Но пока мы ограничиваем наше внимание всеобщей борьбой за жизнь и выживанием наиболее приспособленных, без определенных оговорок, которые будут упомянуты в ближайшее время, самому глубокому интеллекту трудно прийти к выводам, гораздо более удовлетворительным, чем у Калибана. Если дух, проявленный в делах природы, как это рассматривается, не является духом беспричинной насмешки, то, по крайней мере, это кажется духом стоического безразличия. Это указывает на Слепую Силу, а не на Благодетельную Мудрость в источнике вещей. Именно в таком настроении Гексли говорит нам в своей знаменитой речи, произнесенной в Оксфорде в 1893 году, что в космическом процессе нет санкции для морали. «Люди в обществе, — говорит он, — несомненно, подвержены космическому процессу. Как и у других животных, размножение идет без остановки и влечет за собой суровую конкуренцию за средства к существованию. Борьба за существование имеет тенденцию устранять тех, кто менее приспособлен к адаптации к обстоятельствам своего существования. Сильнейшие, наиболее самоутверждающиеся имеют тенденцию попирать более слабых... Социальный прогресс означает сдерживание космического процесса на каждом шагу и замену его другим, который можно назвать этическим процессом; целью которого является не выживание тех, кто случайно оказался наиболее приспособленным в отношении всей совокупности существующих условий, а тех, кто этически является лучшим». Опять же, говорит Гексли, «давайте поймем раз и навсегда, что этический прогресс общества зависит не от подражания космическому процессу, тем более не от бегства от него, а от борьбы с ним». И снова он говорит нам, что, хотя моральные чувства, несомненно, были развиты, но поскольку «аморальные чувства были развиты не менее, то, насколько это возможно, существует столько же естественных санкций для одних, сколько и для других». И еще раз: «космический процесс не имеет никакого отношения к моральным целям».

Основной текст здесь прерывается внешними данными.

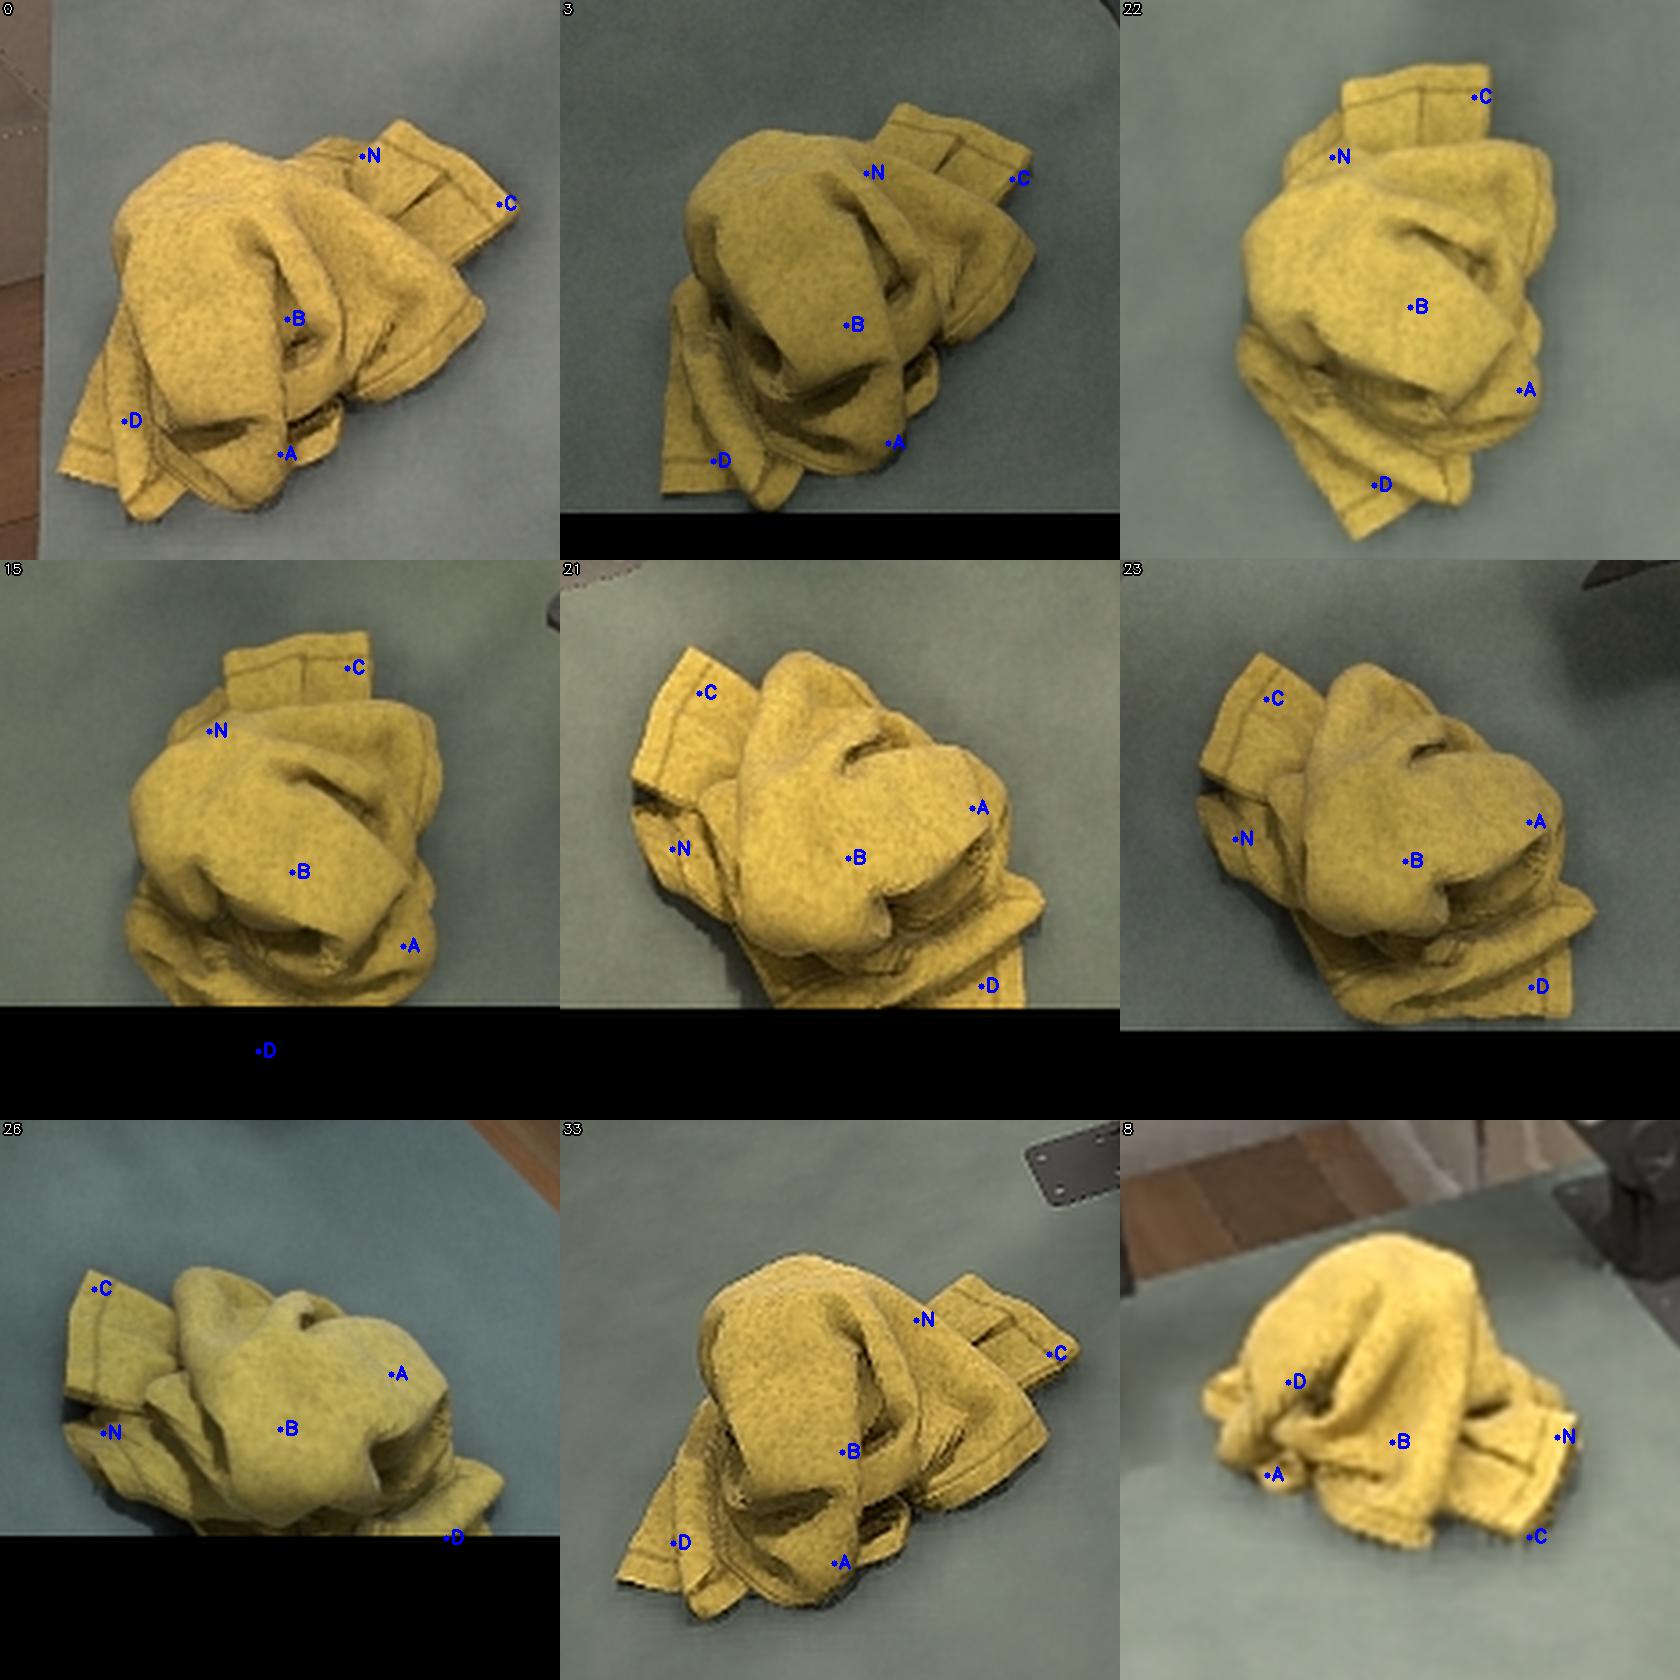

Когда эти утверждения были впервые сделаны, они были встречены с удивлением, и с тех пор они вызвали много комментариев, ибо они звучат как отступление от позиции, которую ожидается занять эволюционисту. Они отчетливо утверждают разрыв непрерывности между эволюцией в целом и эволюцией Человека в частности; и таким образом они принесли радость в сердца некоторых теологов, из тех, кто любит рассматривать Человека как нарушителя природы. Если нет естественной санкции для морали, то санкция должна быть сверхъестественной, и немедленно такие теологи приветствуют Гексли как союзника!
Однако они ошибаются. Гексли на самом деле не имеет в виду утверждать какой-либо такой разрыв непрерывности, который здесь предполагается. В примечании к своей напечатанной речи он делает оговорку, которая фактически отменяет группу утверждений, которые я процитировал. «Конечно, — говорит Гексли, — строго говоря, социальная жизнь и этический процесс, в силу которого она продвигается к совершенству, являются неотъемлемой частью общего процесса эволюции». Конечно, они таковы; и, конечно, общий процесс эволюции — это космический процесс, это способ природы делать вещи. Но когда мой дорогой Гексли минуту назад говорил, что «космический процесс не имеет никакого отношения к моральным целям», он использовал эту фразу в более ограниченном смысле; он использовал ее как эквивалент того, что Дарвин называл «естественным отбором», что Спенсер называл «выживанием наиболее приспособленных», что является лишь одной частью космического процесса. Теперь, безусловно, выживание наиболее приспособленных как таковое не имеет никакого отношения к моральным целям. Красота и уродство, добродетель и порок — все одинаково для него. Бок о бок с изысканной розой процветает отвратительный тарантул, и в слишком многих случаях шансы злодея на существование лучше, чем у святых. Как я сказал некоторое время назад, если мы ограничим наше внимание выживанием наиболее приспособленных в борьбе за существование, мы вряд ли придем к выводам, гораздо более удовлетворительным, чем у Калибана.